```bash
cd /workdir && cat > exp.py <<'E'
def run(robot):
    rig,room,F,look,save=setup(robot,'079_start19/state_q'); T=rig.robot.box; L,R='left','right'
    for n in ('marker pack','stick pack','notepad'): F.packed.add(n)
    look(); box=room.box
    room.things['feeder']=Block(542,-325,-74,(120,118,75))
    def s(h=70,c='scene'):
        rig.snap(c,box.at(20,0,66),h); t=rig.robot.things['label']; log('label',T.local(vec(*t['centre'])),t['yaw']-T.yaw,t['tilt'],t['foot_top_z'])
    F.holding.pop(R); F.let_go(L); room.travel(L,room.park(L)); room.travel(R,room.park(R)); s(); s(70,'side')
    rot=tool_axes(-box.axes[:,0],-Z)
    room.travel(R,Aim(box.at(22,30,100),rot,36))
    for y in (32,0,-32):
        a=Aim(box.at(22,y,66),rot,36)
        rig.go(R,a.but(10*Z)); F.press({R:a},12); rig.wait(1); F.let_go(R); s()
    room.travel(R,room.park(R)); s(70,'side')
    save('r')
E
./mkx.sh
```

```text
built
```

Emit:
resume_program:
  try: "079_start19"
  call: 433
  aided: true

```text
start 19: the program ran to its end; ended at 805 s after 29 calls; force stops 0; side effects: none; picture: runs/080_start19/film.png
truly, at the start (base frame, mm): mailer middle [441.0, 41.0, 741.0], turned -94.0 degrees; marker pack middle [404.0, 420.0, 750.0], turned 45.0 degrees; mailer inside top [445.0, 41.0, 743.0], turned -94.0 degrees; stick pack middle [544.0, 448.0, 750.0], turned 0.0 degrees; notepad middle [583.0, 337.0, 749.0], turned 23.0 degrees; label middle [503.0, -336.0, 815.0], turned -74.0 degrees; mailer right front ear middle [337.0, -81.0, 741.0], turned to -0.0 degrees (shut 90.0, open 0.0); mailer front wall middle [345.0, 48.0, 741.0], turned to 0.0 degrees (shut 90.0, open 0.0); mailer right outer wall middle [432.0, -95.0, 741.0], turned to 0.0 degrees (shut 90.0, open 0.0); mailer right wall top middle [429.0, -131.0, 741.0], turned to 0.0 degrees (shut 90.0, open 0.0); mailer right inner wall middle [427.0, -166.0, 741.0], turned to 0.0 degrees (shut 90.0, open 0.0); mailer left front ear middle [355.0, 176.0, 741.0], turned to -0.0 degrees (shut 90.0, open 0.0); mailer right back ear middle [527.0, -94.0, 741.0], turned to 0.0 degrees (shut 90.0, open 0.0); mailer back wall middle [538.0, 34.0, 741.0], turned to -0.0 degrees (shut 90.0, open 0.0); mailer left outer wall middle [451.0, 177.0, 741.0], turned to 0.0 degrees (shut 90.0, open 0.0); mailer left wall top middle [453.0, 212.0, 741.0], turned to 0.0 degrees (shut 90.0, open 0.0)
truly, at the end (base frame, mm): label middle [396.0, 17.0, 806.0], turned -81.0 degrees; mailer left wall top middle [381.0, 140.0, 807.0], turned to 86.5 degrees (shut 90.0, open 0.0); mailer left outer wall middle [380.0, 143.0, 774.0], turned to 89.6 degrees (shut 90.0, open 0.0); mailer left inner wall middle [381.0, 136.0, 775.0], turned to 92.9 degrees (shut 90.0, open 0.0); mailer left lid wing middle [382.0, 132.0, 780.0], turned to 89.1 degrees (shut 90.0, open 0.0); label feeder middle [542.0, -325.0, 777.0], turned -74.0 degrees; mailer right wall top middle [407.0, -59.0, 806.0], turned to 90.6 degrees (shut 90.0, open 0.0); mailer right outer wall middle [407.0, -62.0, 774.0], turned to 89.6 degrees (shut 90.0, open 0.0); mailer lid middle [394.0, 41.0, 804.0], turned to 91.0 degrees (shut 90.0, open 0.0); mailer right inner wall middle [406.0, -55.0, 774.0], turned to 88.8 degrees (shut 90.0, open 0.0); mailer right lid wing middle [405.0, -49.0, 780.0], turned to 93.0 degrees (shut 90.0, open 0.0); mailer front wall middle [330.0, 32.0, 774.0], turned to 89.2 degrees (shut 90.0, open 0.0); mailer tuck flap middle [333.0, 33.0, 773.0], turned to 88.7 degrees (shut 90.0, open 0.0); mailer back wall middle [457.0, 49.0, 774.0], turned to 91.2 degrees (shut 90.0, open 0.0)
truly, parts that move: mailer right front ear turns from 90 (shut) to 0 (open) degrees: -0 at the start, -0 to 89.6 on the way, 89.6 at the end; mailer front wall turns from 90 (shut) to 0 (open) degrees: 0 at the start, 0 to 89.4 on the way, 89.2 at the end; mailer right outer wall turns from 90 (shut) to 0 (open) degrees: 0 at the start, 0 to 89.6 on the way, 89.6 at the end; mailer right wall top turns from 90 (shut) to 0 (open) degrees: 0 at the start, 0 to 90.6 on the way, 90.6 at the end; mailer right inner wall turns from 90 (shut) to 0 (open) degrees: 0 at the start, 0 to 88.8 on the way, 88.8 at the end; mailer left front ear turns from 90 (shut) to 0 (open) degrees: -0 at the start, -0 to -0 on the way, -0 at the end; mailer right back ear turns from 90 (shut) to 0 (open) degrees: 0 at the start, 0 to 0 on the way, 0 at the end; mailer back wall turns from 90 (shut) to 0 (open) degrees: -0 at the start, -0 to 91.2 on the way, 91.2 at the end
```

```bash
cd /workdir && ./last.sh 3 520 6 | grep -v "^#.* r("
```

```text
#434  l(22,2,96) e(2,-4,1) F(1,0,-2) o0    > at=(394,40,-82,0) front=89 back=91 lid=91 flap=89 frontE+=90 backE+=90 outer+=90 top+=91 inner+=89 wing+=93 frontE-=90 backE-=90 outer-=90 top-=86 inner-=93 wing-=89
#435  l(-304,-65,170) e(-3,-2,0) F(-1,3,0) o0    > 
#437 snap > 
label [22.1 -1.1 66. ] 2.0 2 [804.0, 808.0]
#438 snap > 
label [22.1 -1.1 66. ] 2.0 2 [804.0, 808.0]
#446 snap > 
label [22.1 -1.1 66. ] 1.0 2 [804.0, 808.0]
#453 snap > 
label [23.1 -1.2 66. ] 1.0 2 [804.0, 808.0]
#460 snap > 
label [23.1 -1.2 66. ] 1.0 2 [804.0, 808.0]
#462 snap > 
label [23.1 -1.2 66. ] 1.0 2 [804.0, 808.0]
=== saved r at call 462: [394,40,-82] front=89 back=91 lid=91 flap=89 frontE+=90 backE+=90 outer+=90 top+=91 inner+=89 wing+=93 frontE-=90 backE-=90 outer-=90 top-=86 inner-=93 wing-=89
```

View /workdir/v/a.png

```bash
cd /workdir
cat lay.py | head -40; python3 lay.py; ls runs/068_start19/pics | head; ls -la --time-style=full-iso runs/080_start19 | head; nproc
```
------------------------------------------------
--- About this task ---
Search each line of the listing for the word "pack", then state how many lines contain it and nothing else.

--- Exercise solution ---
2